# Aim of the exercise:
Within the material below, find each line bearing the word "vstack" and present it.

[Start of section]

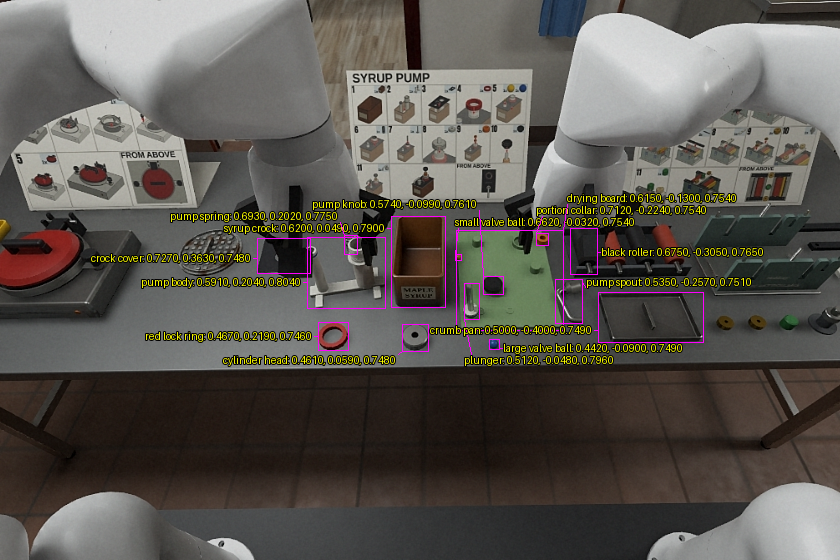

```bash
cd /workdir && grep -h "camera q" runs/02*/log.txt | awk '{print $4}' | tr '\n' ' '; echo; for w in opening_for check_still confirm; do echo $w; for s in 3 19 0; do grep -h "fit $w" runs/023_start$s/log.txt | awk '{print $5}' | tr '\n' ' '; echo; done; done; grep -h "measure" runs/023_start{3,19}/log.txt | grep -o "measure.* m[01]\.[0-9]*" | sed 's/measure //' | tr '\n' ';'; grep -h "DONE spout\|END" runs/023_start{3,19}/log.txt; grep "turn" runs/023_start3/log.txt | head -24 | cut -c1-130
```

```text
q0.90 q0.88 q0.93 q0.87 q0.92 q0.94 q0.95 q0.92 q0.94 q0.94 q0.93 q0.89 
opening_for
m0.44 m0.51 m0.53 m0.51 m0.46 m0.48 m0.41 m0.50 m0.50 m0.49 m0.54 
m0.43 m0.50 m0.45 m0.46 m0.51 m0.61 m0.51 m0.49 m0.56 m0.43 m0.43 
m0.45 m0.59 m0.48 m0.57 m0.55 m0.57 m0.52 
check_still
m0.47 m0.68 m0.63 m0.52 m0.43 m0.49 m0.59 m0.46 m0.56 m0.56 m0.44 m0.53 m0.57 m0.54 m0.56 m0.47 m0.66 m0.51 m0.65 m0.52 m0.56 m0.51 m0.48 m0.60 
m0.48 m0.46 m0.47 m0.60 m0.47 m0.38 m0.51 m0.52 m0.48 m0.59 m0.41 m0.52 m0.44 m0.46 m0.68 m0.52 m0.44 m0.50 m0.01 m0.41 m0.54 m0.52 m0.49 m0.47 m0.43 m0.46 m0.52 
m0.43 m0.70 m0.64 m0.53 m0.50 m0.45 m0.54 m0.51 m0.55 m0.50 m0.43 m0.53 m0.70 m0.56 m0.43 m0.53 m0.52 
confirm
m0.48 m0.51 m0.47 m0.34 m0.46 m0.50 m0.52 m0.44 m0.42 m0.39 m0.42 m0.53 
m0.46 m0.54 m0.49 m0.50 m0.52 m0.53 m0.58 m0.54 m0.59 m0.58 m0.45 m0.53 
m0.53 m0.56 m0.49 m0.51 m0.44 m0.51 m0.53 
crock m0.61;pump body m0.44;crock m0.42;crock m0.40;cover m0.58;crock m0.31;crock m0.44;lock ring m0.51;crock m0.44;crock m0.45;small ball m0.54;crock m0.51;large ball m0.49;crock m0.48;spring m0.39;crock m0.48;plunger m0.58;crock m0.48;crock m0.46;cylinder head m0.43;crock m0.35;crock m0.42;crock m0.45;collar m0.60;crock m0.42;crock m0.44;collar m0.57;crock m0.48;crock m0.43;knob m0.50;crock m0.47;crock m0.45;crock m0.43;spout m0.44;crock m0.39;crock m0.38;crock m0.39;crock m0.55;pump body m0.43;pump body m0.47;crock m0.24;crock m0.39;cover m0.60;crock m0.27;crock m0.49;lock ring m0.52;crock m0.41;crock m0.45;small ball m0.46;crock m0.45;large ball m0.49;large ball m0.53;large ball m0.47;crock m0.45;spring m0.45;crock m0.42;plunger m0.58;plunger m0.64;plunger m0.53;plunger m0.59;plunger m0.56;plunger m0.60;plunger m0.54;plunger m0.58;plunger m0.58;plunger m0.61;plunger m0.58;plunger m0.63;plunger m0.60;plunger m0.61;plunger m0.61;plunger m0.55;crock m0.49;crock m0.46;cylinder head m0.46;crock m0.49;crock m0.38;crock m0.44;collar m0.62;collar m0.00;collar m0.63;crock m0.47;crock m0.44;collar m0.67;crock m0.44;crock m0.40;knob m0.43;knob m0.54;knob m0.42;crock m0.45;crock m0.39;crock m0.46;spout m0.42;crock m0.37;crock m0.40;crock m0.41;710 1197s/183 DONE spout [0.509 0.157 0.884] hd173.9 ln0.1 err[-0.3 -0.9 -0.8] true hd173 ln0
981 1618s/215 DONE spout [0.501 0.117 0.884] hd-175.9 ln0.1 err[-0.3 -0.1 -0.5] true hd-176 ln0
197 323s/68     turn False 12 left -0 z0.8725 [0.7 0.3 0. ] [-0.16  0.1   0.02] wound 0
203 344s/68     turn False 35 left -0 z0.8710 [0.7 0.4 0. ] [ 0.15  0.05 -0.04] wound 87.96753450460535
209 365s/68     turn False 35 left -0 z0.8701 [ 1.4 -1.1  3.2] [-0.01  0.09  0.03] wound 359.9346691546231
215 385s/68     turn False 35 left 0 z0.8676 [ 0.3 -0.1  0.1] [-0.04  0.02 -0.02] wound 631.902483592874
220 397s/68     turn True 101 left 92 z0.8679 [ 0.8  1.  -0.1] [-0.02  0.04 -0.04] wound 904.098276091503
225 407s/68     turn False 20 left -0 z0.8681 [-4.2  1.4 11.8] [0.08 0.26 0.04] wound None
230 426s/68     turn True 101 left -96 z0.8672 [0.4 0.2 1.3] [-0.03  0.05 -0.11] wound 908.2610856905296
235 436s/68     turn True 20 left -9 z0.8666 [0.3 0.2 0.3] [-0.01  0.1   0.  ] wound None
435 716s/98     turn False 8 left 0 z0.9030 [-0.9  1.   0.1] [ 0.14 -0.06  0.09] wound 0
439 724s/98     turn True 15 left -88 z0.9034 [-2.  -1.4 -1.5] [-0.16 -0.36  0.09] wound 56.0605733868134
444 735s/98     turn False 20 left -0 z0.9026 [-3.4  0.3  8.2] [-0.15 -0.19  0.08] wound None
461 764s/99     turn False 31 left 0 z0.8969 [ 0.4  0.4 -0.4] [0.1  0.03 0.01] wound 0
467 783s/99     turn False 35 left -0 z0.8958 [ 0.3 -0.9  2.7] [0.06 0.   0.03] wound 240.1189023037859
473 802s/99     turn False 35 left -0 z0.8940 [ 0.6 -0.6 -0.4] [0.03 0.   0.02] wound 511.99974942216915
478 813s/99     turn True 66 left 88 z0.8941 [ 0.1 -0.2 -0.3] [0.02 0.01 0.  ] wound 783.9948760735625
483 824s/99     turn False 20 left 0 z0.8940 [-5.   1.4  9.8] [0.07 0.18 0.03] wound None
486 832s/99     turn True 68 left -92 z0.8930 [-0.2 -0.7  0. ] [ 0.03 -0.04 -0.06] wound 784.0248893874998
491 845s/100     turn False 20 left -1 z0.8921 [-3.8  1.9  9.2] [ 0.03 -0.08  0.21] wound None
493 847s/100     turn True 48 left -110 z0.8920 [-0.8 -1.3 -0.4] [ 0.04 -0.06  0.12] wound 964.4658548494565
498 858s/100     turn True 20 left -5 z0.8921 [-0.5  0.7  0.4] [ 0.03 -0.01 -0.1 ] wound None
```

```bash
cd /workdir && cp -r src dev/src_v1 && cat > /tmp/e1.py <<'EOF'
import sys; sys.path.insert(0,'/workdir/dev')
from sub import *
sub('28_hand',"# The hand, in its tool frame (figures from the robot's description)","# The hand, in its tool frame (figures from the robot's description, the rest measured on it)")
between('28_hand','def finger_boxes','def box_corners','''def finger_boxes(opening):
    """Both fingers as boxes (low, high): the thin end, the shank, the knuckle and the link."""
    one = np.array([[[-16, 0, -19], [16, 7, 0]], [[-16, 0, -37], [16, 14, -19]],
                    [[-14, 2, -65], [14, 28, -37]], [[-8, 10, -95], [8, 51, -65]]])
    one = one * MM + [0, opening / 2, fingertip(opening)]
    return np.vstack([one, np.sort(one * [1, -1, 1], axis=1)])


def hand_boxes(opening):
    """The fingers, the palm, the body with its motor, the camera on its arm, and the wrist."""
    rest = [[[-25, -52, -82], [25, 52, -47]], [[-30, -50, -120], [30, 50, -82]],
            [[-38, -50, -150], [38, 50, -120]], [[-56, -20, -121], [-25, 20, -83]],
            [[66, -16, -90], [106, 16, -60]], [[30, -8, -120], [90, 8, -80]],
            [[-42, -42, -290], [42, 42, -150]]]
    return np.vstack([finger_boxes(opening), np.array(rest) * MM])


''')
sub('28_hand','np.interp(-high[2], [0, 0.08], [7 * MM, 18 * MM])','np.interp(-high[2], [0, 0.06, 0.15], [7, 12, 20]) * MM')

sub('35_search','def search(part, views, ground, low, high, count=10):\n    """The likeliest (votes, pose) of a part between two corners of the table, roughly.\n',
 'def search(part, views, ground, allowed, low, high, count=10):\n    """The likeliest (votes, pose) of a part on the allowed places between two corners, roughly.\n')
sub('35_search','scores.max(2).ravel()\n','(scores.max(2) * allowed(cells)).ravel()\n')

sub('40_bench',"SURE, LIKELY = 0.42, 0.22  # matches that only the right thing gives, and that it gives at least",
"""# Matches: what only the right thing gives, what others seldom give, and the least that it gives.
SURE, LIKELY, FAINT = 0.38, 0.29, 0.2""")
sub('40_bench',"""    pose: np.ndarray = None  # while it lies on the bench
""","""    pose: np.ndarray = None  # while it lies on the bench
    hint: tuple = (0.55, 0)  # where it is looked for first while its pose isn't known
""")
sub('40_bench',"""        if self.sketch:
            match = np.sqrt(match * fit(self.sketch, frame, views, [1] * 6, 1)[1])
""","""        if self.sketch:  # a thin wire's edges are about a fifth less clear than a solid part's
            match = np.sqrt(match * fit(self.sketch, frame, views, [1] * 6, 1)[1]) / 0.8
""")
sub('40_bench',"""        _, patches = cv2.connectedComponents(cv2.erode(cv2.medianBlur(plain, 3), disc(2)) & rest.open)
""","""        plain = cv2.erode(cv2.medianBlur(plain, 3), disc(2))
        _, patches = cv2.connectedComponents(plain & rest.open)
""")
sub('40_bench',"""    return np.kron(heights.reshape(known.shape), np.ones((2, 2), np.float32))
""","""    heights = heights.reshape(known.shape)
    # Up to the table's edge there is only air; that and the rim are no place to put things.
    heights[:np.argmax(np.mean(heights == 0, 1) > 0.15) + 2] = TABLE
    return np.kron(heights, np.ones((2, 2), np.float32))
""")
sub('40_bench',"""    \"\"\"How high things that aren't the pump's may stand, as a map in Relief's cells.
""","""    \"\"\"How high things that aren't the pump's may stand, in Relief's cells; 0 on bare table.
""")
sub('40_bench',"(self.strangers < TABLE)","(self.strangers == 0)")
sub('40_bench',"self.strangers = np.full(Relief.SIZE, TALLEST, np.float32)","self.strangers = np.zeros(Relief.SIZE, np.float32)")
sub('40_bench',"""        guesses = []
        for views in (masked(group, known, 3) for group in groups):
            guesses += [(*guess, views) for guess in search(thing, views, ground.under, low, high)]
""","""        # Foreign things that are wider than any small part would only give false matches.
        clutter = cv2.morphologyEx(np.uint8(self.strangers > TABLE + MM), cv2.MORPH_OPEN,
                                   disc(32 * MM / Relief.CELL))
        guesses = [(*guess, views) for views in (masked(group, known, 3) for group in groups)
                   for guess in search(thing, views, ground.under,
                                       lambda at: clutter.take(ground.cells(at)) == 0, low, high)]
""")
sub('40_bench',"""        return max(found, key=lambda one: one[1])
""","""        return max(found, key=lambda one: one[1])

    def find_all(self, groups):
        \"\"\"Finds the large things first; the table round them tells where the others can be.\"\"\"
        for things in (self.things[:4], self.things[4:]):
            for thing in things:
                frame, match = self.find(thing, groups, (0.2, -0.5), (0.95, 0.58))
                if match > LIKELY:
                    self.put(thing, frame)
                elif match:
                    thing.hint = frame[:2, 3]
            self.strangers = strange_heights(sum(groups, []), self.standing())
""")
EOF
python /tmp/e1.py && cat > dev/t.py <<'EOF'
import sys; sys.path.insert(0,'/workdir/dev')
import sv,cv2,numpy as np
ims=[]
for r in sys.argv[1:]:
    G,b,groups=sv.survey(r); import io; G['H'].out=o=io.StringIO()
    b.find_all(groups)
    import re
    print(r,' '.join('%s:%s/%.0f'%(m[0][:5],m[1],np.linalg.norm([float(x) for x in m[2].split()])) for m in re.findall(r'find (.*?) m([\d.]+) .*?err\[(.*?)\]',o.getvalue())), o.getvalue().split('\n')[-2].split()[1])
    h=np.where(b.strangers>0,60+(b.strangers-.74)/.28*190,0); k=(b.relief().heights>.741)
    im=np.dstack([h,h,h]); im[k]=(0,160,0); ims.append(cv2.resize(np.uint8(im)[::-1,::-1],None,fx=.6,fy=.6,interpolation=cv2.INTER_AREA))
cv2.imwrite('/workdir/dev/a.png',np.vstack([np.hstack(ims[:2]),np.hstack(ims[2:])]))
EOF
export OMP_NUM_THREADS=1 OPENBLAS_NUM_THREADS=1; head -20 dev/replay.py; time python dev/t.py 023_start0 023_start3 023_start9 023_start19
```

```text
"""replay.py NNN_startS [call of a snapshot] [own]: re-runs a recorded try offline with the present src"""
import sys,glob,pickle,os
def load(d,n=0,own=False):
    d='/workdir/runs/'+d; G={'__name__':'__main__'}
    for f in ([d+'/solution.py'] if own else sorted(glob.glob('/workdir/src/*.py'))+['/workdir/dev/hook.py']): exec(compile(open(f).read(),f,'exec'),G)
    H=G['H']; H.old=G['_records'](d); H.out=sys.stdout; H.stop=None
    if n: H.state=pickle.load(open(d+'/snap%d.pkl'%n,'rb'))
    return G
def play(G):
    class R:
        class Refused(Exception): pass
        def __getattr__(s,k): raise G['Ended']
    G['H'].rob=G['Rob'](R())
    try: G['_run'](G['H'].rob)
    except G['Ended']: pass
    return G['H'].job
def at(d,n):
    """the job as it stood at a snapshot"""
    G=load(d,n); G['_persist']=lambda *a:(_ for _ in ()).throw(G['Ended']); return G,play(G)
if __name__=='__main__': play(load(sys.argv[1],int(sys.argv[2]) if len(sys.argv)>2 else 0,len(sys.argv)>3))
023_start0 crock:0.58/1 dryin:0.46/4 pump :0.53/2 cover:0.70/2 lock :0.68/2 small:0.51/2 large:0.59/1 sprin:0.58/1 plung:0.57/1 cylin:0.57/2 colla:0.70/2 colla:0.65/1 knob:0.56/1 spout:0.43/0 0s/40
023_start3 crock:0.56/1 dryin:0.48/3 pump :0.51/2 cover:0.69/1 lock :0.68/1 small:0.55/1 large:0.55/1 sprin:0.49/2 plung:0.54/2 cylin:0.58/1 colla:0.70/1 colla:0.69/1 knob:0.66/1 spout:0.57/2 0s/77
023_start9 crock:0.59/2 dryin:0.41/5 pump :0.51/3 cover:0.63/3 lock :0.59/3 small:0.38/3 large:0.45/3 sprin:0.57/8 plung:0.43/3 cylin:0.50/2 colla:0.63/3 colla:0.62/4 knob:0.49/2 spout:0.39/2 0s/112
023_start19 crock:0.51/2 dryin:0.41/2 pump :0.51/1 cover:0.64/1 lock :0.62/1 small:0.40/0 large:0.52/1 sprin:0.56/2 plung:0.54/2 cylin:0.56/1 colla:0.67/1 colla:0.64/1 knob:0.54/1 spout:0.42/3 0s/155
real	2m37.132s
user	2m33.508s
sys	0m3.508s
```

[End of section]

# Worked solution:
    return np.vstack([one, np.sort(one * [1, -1, 1], axis=1)])
    return np.vstack([finger_boxes(opening), np.array(rest) * MM])
cv2.imwrite('/workdir/dev/a.png',np.vstack([np.hstack(ims[:2]),np.hstack(ims[2:])]))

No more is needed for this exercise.